Twenty-one percent of members said labor quality was their top business problem, ranking just behind inflation. A seasonally adjusted 40% of owners reported job openings that they could not fill. Also seasonally adjusted, a net 33% of owners reported raising pay during the month.
Confidence among the nation’s home builders climbed a bit in September. The National Association of Home Builders said its NAHB/Wells Fargo Housing Market Index rose 2 points, to 41, improving for the first time in five months. “Thanks to lower interest rates, builders now have a positive view for future new-home sales for the first time since May 2024,” NAHB chairman Carl Harris, a custom home builder from Wichita, Kan., stated in a press release. “However, the cost of construction remains elevated, relative to household budgets, holding back some enthusiasm for current housing market conditions. Moreover, builders will face competition from rising existing-home inventory in many markets as the mortgage rate lock-in effect softens with lower mortgage rates.”
All three HMI component indexes were up in September. The index that charts current sales conditions rose by 1 point, to 45; the component that measures sales expectations in the next six months increased by 4 points, to 53; and the gauge that charts the traffic of prospective buyers rose by 2 points, to 27. Any number above 50 indicates that more builders view conditions as good rather than poor.

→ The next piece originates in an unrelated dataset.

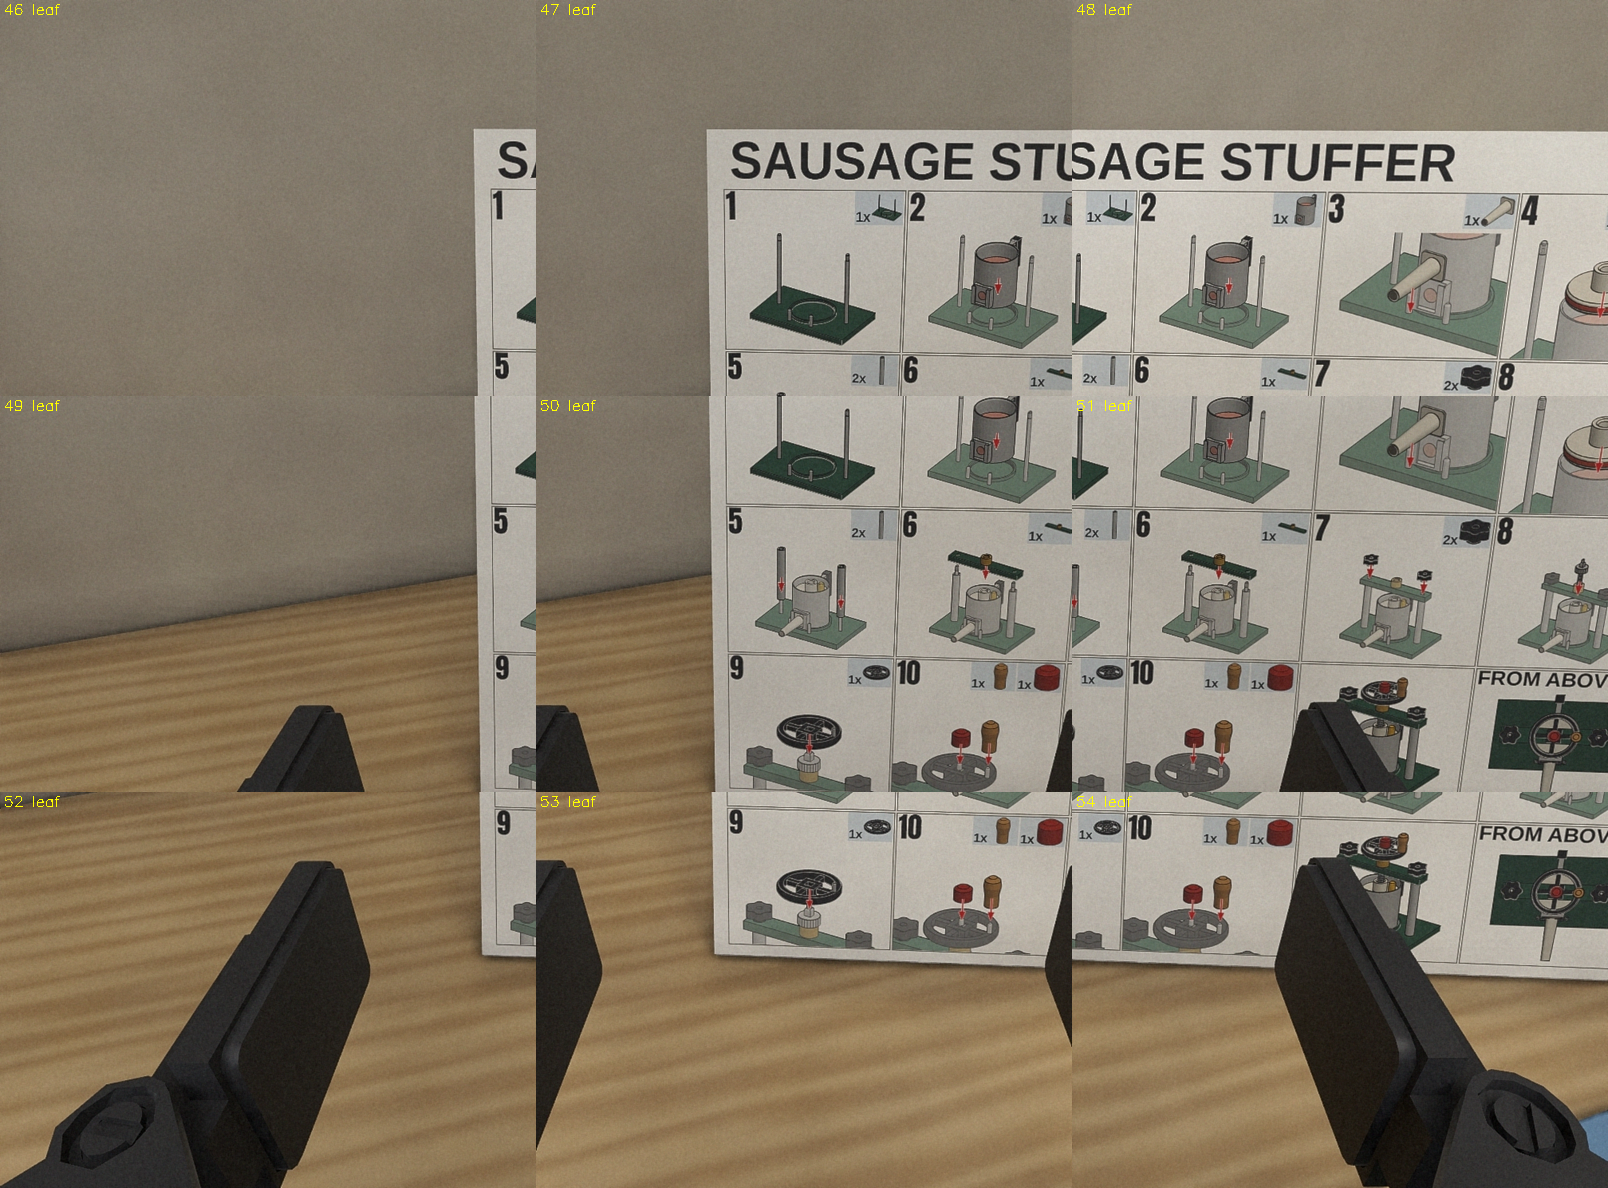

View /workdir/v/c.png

The Commerce Department said sales of new homes fell 4.7% in August, to a seasonally adjusted annual rate of 716,000, after an upwardly revised estimate of 751,000 during an unusually strong July. “Builder sentiment and future sales expectations are improving as the Federal Reserve begins a credit-easing cycle,” Harris, of the NAHB, stated in a press release. “However, due to the mortgage interest lock-in effect, declining interest rates will mean rising existing-home inventories and some additional new competition for home builders.”

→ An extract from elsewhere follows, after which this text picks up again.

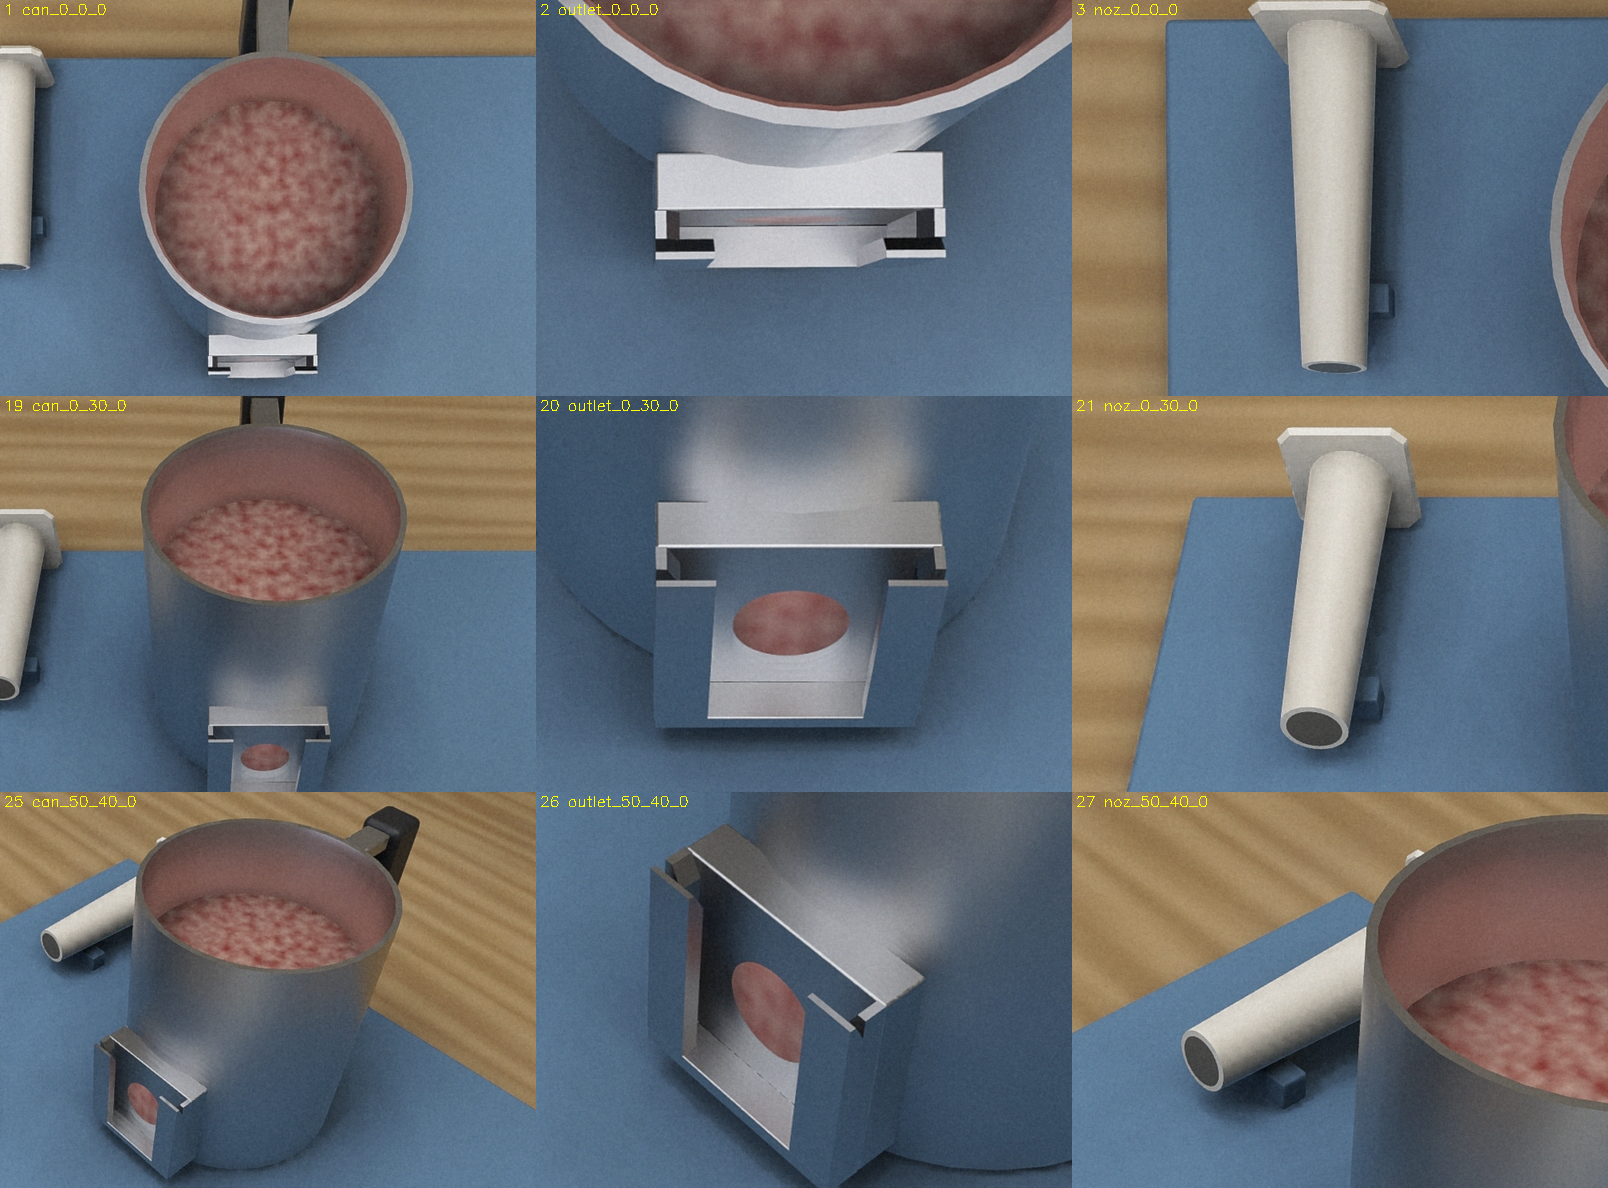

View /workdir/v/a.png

“While a 7.8 months’ supply may be considered elevated in normal market conditions, there is currently only a 4.1 months’ supply of existing single-family homes on the market,” NAHB chief economist Robert Dietz added in a statement. “Combined, new and existing total months’ supply remains below historic norms at approximately 4.7, although this measure is expected to increase as more home sellers test the market in the months ahead.”

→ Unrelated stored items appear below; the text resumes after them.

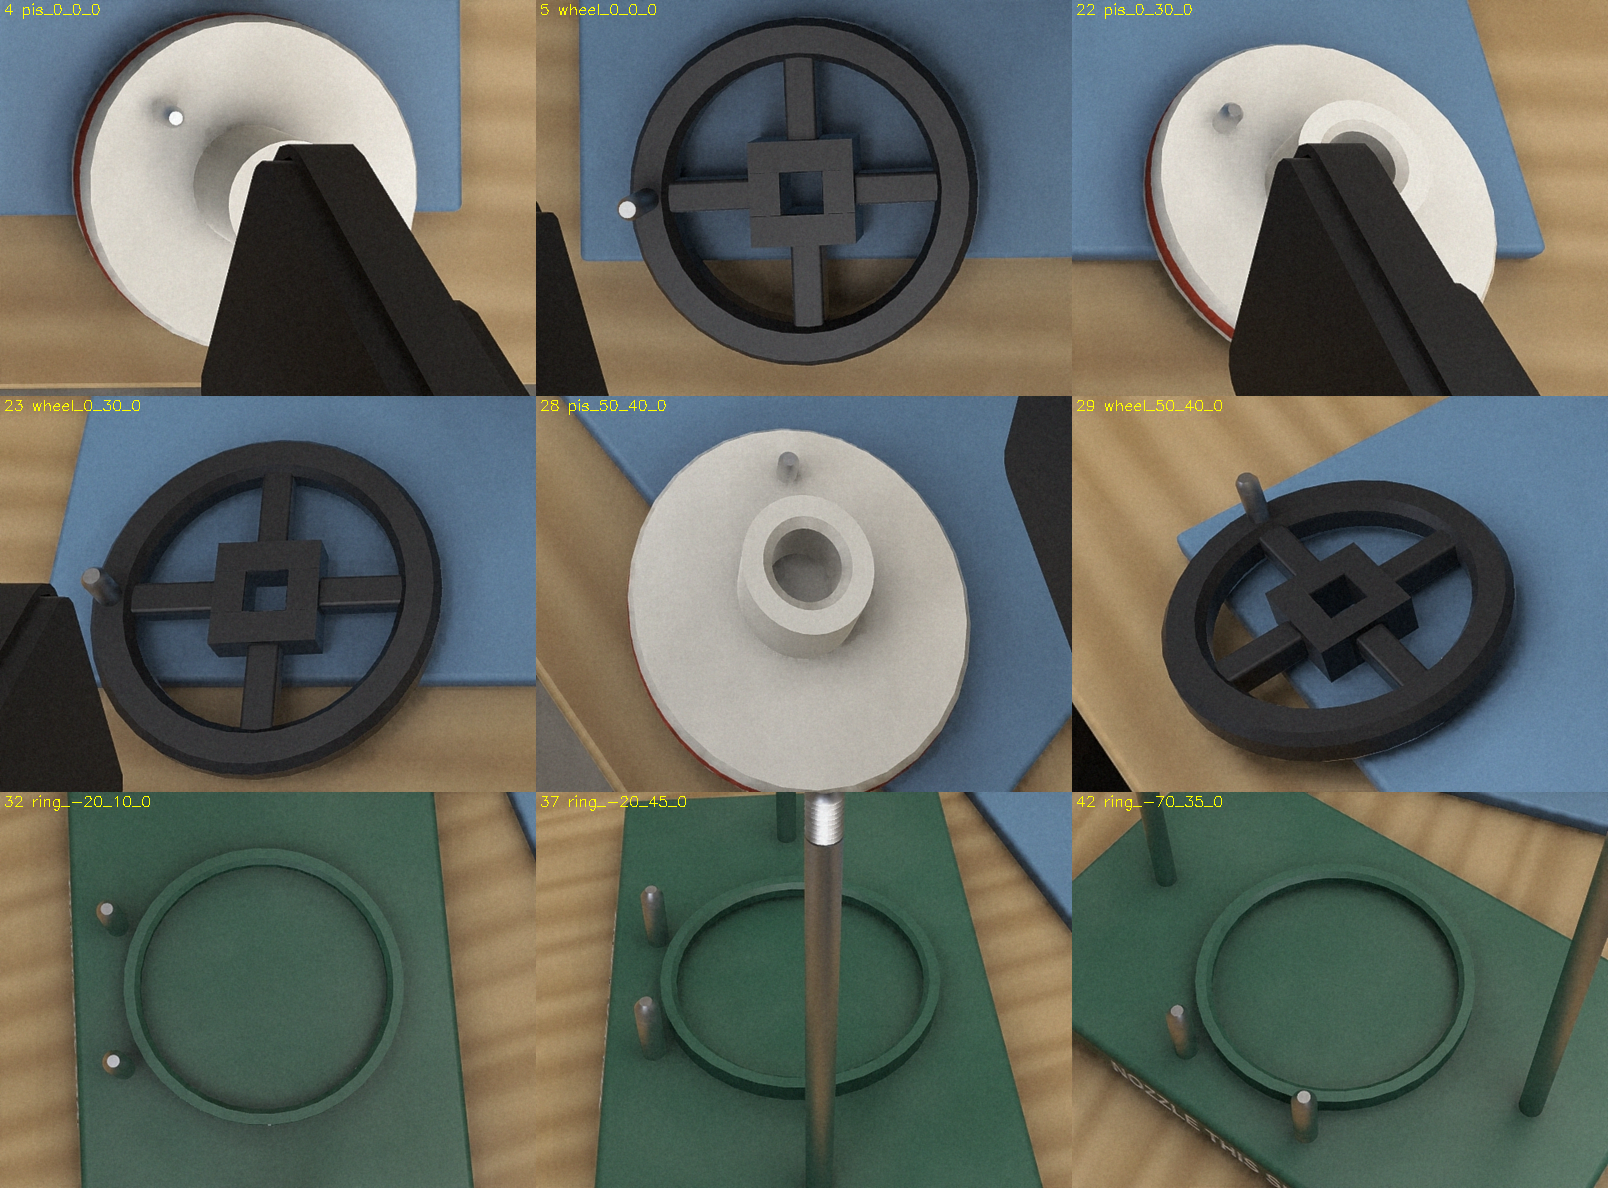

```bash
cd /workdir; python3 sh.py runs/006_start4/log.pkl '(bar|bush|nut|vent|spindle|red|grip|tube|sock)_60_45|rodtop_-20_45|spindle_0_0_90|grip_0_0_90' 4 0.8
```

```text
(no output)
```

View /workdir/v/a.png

The median new-home sale price in August was $420,600, down 4.6% from a year earlier. The NAHB attributed the decline to builder price incentives. Existing-home sales were also lower in August. The National Association of Realtors said sales fell by 2.5%, to a seasonally adjusted annual rate of 3.86 million.
“Home sales were disappointing again in August, but the recent development of lower mortgage rates, coupled with increasing inventory, is a powerful combination that will provide the environment for sales to move higher in future months,” NAR chief economist Lawrence Yun stated in a press release. “The home-buying process, from the initial search to getting the house keys, typically takes several months.”
NAR said total housing inventory at the end of August was 1.35 million units, up 0.7% from July and 22.7% from a year earlier. Unsold inventory in August was at a 4.2-month supply at the current sales pace. “The rise in inventory — and, more technically, the accompanying months’ supply — implies home buyers are in a much-improved position to find the right home, and at more favorable prices,” Yun added. “However, in areas where supply remains limited, like many markets in the Northeast, sellers still appear to hold the upper hand.”